Well, that—and something else as well…
The Boiler family had been around in Calleshire for a long time. Not quite in the same well-documented way that His Grace the Duke of Calleshire had been at Calle Castle but for pretty nearly the same length of time. There had certainly been Boilers living in the little fishing village of Edsway on the estuary of the River Calle for as long as anyone had bothered to look. Those who looked didn’t include the Boilers. They had better things to do than go searching through old parish records—things, like building boats, running ferries, making sails, digging for bait at low tide…
The tide still mattered in Edsway. Once upon a time—in the dim past when all boats had had a shallow draught—Edsway had been the only port on the estuary. It was always something of a natural harbour, sheltered by a lip of headland from the worst of the storms coming in from the sea—the village of Marby juxta Mare took the brunt of those—but there had never been really deep water at Edsway and now—thanks to the sand—there was less.
Its commercial fate had been sealed in the nineteenth century when some distant railway baron had decreed that Mr. Stephenson’s newfangled iron road should go from Calleford to the river mouth and thus to the sea on the other—the north side—of the river. That was when Kinnisport had come into prominence and Edsway fallen into desuetude. In the wake of thé railway had come another entrepreneur who had caused a proper deep water harbour to be built at Kinnisport out of great blocks of granite shipped down by sea from Aberdeen—and Edsway had dropped out of the prosperity race altogether.

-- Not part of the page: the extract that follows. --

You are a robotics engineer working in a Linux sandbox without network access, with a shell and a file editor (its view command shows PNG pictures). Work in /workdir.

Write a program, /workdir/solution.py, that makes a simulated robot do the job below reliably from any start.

But only for the time being.
Every dog did have its day.
Now it was Kinnisport that was in decline while Edsway was enjoying a twentieth-century revival as a sailing centre. The firm sand that had choked its life as a commercial harbour provided an excellent basis for the hardstanding that the little boats needed and some safe swimming for their owners’ families.
The dead man hadn’t been a bather.
You didn’t go swimming in a shirt and trousers. Not voluntarily, that is.
Horace Boiler took another look at the man floating in the water. He might have been a seaman, he might not. The Calleshire shore got its share of those drowned on the high seas and the village of Edsway got more than its quota of them. It had something to do with the configuration of the coast and the way in which the tide came up the estuary to meet the River Calle coming down to the sea.
Bodies usually fetched up on the spit of land known locally as Billy’s Finger. This stretched out into the water and—so the experts said—each year got a little shallower on the seaward side and a little deeper on the river side. The river scoured away from behind what the sea laid up at its front. The ancients used to say that Billy’s Finger moved, that it beckoned mariners to their doom. The moderns—the clever ones who knew everything because a computer had worked it out for them—had said, rather surprised, that the ancients were right after all. Billy’s Finger did move. It moved about an inch every hundred years, a little more at the very tip.